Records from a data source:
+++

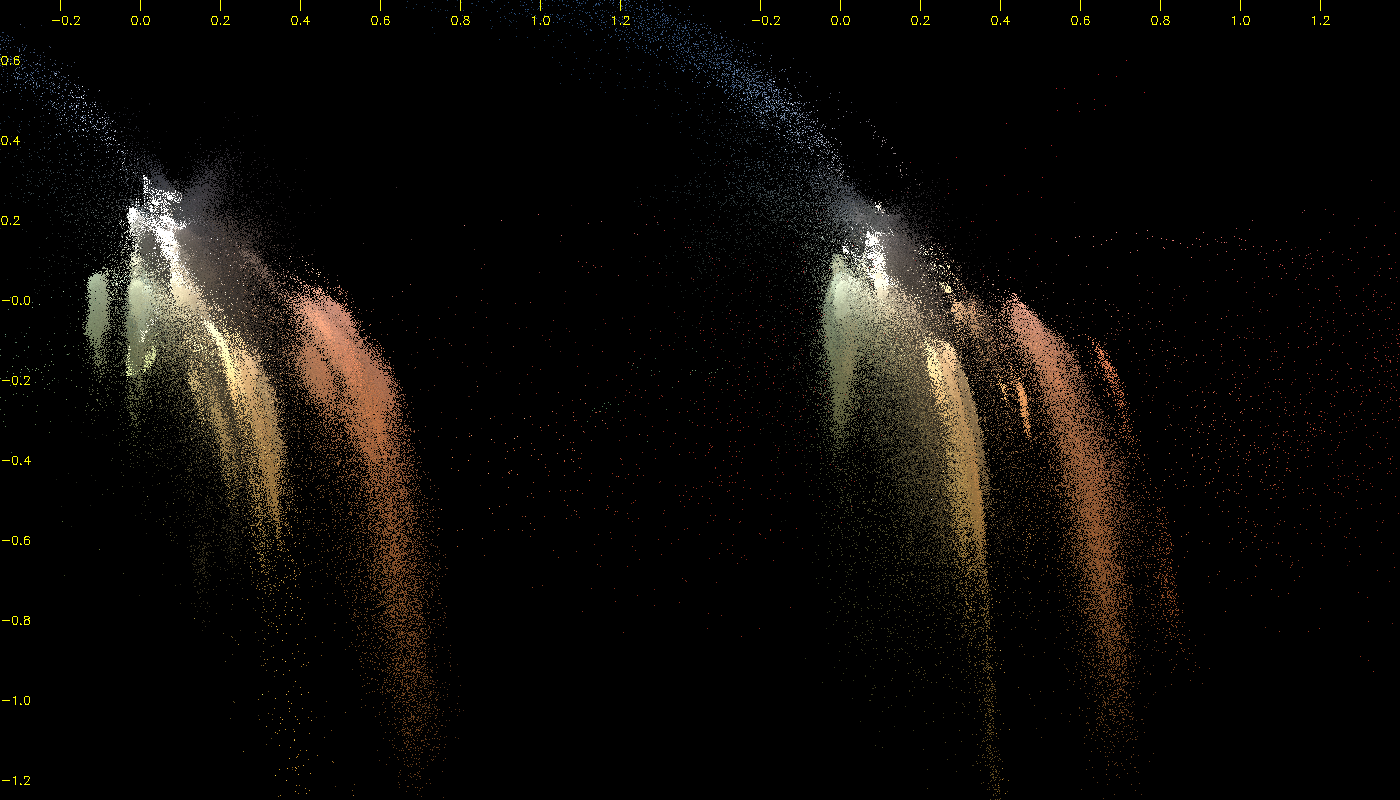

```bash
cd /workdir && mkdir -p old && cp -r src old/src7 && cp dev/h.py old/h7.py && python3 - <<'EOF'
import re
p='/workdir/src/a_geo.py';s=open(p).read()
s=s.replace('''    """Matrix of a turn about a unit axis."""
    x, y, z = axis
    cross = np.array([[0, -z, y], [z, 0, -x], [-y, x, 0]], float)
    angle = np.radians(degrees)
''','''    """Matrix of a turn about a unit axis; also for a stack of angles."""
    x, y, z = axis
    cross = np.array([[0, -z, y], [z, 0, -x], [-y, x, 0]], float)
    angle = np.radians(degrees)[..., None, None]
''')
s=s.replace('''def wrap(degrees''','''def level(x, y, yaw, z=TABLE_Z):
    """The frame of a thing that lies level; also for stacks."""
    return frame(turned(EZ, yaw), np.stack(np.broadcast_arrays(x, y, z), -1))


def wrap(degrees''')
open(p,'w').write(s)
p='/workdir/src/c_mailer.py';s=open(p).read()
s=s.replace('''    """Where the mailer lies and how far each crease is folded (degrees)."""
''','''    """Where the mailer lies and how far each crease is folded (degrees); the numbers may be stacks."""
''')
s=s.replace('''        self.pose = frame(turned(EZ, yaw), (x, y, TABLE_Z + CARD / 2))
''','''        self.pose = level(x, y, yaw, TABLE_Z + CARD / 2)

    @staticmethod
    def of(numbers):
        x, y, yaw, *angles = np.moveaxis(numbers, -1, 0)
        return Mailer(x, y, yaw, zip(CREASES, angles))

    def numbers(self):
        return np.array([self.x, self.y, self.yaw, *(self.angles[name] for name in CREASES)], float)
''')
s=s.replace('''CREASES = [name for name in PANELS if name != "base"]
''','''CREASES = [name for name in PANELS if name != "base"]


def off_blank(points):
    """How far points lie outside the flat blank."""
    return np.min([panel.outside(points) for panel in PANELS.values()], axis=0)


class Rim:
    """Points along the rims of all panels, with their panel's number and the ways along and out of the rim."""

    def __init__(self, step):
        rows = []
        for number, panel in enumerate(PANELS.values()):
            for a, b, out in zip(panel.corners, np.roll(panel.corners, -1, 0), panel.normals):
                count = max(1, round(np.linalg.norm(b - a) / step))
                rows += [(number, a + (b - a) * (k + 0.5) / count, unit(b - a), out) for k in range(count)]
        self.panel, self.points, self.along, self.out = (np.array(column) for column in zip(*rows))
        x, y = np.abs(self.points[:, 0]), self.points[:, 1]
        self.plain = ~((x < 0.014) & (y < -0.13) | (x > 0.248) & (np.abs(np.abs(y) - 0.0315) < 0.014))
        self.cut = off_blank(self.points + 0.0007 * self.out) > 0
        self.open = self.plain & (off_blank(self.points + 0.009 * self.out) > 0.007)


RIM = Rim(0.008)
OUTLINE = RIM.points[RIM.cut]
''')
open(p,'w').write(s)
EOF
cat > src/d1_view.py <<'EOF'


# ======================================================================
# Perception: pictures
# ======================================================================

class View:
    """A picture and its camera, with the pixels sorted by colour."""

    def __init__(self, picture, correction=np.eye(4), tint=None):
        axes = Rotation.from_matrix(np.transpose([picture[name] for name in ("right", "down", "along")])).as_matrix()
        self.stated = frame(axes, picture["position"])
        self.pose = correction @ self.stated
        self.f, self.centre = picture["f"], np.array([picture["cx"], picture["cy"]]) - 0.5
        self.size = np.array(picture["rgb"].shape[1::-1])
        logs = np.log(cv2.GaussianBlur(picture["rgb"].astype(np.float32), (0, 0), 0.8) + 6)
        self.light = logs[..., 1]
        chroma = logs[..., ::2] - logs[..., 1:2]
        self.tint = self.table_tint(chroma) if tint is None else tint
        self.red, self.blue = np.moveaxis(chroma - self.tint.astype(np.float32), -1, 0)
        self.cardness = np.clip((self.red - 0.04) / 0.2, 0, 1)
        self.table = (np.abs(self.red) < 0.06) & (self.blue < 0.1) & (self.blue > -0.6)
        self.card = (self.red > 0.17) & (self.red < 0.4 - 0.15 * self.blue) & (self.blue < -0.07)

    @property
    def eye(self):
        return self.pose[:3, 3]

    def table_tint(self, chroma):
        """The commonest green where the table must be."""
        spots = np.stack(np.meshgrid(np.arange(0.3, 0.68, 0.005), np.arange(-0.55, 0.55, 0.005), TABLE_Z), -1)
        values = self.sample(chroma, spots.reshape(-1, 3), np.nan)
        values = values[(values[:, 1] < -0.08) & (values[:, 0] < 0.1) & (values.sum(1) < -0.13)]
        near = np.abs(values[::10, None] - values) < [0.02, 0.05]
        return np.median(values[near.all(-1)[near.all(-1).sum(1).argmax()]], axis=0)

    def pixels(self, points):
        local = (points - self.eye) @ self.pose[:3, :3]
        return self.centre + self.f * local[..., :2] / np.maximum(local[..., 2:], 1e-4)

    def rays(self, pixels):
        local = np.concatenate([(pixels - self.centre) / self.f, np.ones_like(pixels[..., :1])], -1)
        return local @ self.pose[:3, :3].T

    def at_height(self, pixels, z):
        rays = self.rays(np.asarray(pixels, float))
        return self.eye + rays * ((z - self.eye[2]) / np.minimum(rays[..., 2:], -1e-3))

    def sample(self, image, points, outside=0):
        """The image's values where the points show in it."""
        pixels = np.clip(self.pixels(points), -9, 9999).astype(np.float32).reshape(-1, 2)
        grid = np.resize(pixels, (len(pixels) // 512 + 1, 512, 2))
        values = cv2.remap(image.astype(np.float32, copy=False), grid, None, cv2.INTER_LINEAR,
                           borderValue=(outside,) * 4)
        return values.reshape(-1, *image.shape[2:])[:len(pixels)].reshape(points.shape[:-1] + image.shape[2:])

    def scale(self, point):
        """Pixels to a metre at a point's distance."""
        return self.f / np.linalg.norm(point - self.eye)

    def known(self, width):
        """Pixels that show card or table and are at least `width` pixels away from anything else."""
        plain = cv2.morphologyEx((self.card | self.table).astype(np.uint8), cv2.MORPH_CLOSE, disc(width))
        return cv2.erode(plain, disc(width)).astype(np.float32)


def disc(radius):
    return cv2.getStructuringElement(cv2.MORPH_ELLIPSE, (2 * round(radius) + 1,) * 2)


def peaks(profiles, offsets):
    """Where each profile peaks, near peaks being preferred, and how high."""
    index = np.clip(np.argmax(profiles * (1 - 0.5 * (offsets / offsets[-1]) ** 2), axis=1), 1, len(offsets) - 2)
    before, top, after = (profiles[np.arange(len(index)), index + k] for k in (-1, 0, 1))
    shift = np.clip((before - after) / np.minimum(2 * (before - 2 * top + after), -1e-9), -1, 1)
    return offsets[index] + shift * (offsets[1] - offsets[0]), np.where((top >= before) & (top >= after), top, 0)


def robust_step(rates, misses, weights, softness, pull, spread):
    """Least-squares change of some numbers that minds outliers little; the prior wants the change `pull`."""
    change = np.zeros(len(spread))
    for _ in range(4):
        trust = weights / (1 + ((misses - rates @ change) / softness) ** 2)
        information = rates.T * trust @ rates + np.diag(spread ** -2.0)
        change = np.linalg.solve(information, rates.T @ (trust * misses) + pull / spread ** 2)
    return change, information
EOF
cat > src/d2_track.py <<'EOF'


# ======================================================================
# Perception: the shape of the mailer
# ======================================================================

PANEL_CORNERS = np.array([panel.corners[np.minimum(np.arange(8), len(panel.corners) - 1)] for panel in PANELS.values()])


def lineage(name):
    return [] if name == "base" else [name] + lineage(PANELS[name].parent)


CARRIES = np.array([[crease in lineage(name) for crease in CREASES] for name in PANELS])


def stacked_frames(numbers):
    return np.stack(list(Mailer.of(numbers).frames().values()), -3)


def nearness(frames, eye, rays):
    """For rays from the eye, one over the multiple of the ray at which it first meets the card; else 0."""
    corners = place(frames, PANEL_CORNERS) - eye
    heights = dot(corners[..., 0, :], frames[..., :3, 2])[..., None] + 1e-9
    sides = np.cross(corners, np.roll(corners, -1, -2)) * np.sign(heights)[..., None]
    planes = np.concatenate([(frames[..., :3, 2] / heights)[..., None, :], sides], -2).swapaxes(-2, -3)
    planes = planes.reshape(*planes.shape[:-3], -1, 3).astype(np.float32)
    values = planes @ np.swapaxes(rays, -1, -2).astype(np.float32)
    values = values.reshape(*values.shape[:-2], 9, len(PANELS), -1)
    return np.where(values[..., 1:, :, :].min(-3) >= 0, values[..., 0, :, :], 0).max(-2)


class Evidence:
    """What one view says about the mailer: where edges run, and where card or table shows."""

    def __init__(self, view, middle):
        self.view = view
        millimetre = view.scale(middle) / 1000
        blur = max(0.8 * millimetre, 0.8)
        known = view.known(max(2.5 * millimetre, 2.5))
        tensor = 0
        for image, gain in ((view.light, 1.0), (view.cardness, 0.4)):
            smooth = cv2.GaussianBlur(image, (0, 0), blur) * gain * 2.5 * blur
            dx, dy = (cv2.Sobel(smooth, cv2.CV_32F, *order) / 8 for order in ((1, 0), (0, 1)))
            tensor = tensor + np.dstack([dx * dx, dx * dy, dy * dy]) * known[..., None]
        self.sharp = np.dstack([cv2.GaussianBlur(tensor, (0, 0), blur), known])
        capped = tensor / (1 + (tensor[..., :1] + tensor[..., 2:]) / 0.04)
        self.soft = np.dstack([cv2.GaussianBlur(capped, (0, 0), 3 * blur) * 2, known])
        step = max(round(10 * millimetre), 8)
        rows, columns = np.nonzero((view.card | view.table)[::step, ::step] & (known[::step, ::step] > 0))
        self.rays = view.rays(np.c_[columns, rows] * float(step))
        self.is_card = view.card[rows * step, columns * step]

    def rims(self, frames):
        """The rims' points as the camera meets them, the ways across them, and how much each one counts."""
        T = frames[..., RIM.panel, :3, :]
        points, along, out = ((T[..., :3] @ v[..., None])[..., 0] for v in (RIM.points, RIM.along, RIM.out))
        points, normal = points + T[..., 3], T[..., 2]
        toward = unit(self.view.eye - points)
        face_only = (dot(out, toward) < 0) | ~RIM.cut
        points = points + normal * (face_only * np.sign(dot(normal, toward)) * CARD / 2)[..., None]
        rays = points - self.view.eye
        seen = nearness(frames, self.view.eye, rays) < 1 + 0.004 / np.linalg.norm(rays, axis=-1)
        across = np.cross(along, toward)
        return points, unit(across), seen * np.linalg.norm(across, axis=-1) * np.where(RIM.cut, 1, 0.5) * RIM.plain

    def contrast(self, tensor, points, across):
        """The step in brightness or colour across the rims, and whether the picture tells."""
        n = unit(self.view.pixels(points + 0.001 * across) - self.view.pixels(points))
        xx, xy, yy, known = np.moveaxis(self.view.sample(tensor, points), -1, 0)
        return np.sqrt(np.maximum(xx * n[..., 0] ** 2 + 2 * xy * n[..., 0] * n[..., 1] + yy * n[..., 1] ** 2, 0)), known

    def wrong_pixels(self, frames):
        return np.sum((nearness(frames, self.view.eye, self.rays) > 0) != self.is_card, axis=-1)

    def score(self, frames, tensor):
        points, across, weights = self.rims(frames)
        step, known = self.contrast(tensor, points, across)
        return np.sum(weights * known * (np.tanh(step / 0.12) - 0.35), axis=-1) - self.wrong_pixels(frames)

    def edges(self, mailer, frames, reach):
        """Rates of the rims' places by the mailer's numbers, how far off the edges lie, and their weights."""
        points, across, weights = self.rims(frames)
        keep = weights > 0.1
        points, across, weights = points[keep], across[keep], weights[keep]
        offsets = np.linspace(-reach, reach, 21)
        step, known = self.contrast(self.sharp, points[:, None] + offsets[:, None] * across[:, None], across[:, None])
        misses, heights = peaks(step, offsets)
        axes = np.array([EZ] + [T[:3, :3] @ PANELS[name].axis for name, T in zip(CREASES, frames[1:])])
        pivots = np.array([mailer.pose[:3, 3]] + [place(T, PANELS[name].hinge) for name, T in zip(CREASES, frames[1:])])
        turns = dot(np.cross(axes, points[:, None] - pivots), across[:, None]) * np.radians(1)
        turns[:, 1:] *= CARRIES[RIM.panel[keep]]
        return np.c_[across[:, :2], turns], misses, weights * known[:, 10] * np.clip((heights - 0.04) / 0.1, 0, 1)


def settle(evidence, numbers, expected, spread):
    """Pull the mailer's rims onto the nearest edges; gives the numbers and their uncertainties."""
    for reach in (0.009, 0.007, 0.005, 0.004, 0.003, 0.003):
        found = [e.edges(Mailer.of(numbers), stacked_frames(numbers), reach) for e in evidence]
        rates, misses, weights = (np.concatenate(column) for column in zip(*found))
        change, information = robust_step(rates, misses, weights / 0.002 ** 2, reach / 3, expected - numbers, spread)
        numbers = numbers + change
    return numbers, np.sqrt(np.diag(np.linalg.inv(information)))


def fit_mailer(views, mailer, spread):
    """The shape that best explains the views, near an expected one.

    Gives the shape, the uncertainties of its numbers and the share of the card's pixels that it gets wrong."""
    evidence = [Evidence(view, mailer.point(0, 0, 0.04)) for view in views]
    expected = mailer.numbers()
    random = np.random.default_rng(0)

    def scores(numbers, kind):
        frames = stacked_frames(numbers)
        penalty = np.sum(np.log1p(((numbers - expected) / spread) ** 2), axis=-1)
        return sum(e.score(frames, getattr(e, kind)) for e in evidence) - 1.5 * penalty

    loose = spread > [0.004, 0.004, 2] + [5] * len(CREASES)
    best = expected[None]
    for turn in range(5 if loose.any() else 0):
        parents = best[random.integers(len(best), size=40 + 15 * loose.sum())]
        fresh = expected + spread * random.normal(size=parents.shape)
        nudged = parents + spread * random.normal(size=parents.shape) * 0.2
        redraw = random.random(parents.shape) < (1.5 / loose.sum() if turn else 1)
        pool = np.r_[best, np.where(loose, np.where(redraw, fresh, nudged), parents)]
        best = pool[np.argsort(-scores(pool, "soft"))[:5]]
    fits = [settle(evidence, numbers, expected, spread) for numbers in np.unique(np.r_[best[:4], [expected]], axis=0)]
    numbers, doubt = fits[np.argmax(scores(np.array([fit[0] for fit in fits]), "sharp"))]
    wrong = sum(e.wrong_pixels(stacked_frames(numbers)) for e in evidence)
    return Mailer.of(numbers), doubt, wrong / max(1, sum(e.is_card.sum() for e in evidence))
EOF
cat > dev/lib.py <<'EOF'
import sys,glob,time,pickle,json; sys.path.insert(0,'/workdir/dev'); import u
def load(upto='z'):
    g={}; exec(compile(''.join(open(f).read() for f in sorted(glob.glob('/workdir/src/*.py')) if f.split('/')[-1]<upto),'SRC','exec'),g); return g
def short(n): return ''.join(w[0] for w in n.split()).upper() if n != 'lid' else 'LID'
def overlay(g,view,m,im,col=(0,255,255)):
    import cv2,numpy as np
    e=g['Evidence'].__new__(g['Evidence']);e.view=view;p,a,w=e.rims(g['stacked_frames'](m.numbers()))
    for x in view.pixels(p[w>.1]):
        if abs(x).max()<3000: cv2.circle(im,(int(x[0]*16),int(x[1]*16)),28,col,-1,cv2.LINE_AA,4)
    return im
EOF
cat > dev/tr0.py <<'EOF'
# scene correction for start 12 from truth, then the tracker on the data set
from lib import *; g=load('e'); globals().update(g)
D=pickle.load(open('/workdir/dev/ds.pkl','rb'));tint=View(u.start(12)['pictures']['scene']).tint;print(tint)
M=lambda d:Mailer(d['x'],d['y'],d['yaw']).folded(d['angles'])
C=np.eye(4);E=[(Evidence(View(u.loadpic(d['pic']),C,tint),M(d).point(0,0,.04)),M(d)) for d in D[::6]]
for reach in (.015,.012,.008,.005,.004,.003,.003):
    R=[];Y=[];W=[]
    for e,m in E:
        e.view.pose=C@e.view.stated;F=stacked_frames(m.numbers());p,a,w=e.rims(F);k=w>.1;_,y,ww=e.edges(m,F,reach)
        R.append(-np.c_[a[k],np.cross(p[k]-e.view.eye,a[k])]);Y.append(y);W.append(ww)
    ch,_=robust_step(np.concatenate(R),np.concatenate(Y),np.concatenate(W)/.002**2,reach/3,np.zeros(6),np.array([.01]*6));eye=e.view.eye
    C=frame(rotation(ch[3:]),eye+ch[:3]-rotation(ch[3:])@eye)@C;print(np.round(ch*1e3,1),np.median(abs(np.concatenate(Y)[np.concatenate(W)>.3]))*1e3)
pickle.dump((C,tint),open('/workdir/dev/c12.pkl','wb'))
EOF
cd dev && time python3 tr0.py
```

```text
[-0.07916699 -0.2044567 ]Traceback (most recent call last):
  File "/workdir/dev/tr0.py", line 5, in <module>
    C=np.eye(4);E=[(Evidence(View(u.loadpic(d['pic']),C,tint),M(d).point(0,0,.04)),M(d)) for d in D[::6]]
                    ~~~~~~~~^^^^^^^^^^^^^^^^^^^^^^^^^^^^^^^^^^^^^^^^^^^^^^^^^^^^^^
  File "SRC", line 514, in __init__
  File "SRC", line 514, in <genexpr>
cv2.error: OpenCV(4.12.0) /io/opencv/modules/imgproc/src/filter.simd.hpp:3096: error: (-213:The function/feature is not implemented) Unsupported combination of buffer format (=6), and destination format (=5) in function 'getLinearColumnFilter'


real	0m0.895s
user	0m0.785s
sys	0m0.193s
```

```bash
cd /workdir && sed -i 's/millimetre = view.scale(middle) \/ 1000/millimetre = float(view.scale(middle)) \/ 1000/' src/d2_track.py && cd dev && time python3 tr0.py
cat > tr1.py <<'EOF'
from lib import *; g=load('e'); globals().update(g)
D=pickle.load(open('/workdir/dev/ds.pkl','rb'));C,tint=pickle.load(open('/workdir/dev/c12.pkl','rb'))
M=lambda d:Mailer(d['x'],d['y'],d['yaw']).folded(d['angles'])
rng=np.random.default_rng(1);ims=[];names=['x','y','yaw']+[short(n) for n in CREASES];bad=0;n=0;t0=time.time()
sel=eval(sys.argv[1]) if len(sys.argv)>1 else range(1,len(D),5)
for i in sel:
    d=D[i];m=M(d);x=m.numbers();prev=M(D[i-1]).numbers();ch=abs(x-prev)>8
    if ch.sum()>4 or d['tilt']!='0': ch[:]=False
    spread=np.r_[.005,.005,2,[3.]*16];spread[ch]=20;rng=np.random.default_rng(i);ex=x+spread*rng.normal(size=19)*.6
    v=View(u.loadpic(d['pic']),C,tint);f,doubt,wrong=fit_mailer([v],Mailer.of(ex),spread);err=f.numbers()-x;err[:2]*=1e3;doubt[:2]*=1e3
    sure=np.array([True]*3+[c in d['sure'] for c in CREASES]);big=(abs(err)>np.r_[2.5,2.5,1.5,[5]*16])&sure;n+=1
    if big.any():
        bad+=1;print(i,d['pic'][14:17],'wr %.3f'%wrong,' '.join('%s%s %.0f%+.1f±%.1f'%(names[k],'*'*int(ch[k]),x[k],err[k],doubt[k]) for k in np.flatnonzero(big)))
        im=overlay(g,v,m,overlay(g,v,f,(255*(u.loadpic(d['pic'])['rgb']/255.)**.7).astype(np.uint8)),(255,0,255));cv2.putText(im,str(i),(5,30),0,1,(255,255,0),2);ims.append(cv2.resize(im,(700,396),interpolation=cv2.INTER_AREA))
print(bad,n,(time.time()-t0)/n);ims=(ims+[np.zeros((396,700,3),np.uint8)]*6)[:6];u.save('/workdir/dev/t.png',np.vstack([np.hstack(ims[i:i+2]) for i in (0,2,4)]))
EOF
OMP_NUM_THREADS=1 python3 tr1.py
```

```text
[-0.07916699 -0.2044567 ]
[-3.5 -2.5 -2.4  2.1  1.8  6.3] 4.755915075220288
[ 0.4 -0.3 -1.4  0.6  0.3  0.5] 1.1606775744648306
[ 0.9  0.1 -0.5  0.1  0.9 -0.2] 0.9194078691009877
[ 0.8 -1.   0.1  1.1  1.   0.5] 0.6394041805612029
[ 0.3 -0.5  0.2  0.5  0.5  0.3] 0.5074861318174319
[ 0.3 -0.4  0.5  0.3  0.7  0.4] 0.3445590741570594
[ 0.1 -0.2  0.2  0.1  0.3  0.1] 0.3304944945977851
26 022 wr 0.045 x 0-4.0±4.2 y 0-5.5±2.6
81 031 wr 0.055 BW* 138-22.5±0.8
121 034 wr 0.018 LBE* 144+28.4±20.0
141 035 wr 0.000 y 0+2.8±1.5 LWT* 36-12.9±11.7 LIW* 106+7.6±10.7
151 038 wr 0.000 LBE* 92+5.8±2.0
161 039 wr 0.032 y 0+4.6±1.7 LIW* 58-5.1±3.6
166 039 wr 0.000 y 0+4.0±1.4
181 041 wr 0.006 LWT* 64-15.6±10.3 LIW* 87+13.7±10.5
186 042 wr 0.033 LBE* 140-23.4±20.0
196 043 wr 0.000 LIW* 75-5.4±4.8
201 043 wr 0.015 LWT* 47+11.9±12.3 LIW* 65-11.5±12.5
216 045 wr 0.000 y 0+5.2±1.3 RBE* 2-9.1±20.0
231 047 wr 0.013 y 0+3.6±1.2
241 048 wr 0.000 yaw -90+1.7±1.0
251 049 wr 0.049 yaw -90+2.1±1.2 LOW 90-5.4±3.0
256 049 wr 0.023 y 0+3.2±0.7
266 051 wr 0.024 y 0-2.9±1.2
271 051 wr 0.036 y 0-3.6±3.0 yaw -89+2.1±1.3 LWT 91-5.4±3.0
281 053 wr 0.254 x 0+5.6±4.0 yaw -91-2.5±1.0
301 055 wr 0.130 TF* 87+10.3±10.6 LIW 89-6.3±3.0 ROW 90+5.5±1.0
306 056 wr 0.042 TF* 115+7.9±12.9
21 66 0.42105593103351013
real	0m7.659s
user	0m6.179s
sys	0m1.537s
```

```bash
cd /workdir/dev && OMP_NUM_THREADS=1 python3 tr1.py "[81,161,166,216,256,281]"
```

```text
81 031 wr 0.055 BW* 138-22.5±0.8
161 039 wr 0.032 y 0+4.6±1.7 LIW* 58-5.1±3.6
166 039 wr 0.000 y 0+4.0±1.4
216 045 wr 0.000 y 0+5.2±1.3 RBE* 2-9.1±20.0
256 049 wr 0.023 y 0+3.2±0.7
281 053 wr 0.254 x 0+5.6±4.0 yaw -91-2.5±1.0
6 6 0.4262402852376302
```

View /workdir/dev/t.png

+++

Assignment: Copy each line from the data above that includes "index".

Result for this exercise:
    index = np.clip(np.argmax(profiles * (1 - 0.5 * (offsets / offsets[-1]) ** 2), axis=1), 1, len(offsets) - 2)
    before, top, after = (profiles[np.arange(len(index)), index + k] for k in (-1, 0, 1))
    return offsets[index] + shift * (offsets[1] - offsets[0]), np.where((top >= before) & (top >= after), top, 0)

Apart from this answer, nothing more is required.